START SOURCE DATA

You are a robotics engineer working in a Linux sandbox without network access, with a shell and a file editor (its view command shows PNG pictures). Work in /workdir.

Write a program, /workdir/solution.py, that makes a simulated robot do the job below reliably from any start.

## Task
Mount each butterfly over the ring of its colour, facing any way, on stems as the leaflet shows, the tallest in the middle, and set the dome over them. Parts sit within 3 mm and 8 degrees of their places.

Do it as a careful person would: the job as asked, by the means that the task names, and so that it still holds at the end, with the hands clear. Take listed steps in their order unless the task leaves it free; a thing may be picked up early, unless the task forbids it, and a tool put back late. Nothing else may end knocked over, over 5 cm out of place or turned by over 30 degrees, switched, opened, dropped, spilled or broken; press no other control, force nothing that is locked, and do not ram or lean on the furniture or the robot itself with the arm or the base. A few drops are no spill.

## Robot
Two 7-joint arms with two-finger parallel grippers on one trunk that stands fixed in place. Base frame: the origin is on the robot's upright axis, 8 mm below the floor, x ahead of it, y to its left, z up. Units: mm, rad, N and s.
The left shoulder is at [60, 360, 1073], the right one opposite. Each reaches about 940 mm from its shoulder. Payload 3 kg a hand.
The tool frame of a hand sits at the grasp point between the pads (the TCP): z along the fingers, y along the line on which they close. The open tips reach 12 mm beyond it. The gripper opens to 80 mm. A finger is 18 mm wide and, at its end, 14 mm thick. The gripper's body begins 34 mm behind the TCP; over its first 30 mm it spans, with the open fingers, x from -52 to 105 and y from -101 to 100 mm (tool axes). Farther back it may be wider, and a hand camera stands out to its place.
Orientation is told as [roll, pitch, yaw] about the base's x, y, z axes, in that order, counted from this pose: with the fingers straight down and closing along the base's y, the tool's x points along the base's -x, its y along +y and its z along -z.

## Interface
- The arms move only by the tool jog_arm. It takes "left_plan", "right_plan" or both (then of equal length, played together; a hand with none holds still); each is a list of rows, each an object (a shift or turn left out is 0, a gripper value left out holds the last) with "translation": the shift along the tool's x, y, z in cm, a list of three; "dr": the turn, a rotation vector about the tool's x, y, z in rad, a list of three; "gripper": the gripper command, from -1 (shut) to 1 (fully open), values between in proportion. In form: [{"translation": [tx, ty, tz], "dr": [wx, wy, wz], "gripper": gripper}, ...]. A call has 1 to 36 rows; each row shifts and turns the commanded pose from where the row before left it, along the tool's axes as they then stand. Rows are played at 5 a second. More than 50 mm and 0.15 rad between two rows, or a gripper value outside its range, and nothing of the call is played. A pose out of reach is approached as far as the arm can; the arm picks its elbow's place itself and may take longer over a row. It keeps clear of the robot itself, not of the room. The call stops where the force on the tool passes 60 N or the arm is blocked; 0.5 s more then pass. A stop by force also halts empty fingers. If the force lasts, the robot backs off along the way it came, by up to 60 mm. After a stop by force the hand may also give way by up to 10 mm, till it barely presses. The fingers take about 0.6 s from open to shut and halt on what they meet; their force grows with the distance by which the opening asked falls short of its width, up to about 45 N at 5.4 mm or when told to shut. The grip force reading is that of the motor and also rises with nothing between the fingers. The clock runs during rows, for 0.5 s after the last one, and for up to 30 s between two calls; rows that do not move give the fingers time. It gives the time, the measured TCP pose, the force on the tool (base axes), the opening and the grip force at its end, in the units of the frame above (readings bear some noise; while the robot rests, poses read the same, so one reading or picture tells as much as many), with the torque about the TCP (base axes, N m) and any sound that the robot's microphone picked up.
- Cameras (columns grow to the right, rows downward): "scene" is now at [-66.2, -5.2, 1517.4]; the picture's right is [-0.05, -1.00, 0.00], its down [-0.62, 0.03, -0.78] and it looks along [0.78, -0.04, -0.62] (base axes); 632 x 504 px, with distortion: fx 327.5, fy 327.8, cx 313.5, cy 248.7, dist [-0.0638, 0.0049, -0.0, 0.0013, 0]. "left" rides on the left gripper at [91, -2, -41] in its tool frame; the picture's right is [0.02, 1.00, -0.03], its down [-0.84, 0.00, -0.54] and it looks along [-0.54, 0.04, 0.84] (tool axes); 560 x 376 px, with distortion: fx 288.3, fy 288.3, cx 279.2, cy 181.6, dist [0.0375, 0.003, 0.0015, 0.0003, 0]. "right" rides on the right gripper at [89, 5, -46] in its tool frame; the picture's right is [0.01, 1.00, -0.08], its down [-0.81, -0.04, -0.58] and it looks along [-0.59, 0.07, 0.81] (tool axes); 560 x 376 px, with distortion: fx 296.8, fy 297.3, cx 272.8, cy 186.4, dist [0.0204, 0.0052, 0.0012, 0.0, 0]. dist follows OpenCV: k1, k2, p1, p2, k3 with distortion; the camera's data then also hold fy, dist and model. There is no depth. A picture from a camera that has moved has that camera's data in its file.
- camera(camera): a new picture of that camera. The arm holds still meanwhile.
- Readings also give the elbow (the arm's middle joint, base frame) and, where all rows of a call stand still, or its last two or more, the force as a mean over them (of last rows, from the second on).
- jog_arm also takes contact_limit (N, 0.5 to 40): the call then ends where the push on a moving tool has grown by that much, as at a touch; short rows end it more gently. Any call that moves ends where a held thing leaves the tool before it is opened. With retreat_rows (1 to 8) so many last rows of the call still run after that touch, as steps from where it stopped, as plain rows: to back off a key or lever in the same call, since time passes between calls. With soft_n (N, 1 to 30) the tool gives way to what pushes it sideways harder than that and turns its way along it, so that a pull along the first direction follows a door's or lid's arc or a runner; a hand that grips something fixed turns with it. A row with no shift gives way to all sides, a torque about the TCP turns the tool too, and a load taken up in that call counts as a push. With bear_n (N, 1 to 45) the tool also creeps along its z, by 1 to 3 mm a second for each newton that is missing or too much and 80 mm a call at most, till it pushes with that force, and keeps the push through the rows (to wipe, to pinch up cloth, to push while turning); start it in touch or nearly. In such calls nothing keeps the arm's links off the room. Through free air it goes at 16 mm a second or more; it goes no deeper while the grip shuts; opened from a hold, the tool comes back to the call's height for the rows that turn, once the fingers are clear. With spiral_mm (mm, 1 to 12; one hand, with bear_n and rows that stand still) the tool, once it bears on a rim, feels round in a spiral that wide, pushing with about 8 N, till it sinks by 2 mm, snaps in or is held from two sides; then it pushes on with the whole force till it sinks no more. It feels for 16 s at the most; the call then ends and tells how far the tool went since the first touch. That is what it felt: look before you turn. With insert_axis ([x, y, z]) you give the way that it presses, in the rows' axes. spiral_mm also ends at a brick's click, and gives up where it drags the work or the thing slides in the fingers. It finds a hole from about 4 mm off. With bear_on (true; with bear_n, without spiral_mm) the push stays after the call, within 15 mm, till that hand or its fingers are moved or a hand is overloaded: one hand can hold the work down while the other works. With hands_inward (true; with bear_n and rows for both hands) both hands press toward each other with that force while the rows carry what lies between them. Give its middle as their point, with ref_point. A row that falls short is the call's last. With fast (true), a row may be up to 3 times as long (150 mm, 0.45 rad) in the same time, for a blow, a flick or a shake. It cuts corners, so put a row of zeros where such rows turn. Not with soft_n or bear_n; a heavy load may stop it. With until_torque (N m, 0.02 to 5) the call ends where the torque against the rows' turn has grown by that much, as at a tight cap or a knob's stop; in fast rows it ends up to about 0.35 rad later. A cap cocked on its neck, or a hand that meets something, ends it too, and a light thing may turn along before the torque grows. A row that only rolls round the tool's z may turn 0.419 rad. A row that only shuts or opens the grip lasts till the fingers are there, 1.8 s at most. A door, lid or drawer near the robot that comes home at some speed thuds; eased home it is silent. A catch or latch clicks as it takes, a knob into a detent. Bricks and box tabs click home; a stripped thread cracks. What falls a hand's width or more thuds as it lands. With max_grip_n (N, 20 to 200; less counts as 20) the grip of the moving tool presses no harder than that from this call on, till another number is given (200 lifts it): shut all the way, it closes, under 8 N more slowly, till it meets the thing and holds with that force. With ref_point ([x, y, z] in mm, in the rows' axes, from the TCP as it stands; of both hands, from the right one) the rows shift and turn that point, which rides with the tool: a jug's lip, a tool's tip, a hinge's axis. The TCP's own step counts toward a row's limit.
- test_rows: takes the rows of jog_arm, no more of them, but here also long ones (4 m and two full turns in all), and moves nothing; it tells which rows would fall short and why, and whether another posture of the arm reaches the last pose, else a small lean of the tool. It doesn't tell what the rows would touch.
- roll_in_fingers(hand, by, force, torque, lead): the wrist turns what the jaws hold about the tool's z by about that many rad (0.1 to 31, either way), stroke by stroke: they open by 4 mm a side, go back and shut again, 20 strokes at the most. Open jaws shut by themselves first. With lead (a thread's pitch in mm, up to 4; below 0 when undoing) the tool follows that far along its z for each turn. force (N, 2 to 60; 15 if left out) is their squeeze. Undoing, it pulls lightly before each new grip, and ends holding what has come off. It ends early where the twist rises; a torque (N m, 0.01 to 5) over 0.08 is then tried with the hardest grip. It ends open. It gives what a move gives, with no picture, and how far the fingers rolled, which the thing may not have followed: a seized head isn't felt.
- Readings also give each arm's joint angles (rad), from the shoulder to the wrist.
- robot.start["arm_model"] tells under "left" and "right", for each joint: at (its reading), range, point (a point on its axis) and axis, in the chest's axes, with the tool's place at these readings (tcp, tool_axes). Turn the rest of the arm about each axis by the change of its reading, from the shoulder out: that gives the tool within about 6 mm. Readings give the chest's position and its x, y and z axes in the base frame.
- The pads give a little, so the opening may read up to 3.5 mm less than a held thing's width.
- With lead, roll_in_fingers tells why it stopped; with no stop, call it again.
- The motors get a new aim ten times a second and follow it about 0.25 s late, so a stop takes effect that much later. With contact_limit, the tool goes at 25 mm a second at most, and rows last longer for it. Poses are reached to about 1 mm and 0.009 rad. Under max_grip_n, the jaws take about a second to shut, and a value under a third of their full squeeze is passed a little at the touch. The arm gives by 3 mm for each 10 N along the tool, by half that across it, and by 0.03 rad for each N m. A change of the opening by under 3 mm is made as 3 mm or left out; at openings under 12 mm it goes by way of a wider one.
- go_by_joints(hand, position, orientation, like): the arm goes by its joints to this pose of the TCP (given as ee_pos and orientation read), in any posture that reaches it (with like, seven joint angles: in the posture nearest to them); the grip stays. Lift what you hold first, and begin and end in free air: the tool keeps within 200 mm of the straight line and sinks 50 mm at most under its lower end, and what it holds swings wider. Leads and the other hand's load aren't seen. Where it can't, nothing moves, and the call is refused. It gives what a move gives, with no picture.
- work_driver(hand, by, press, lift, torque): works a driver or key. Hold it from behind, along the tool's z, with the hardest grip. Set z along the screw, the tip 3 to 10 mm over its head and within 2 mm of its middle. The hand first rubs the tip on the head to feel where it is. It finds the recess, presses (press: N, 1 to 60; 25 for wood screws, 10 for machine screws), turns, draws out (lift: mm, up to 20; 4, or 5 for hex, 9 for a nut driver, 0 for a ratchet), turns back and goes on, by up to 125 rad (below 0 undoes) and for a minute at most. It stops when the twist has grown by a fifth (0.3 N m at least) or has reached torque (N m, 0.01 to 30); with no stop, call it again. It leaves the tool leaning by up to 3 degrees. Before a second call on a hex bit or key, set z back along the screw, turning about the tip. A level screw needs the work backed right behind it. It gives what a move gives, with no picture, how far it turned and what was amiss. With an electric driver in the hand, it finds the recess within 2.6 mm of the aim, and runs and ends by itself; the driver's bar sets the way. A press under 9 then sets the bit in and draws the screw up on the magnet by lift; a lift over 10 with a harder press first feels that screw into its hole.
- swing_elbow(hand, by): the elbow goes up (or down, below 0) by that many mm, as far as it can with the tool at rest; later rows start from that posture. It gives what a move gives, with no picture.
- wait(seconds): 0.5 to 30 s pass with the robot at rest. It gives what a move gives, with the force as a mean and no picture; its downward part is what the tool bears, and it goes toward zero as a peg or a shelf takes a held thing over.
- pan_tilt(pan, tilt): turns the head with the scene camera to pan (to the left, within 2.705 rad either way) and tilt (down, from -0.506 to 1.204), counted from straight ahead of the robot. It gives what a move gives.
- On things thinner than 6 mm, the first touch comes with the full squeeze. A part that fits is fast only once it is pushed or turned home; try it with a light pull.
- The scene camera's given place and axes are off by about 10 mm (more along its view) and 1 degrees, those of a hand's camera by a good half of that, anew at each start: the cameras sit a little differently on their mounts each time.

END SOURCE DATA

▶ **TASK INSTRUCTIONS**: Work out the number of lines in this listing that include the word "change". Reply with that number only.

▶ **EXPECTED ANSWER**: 2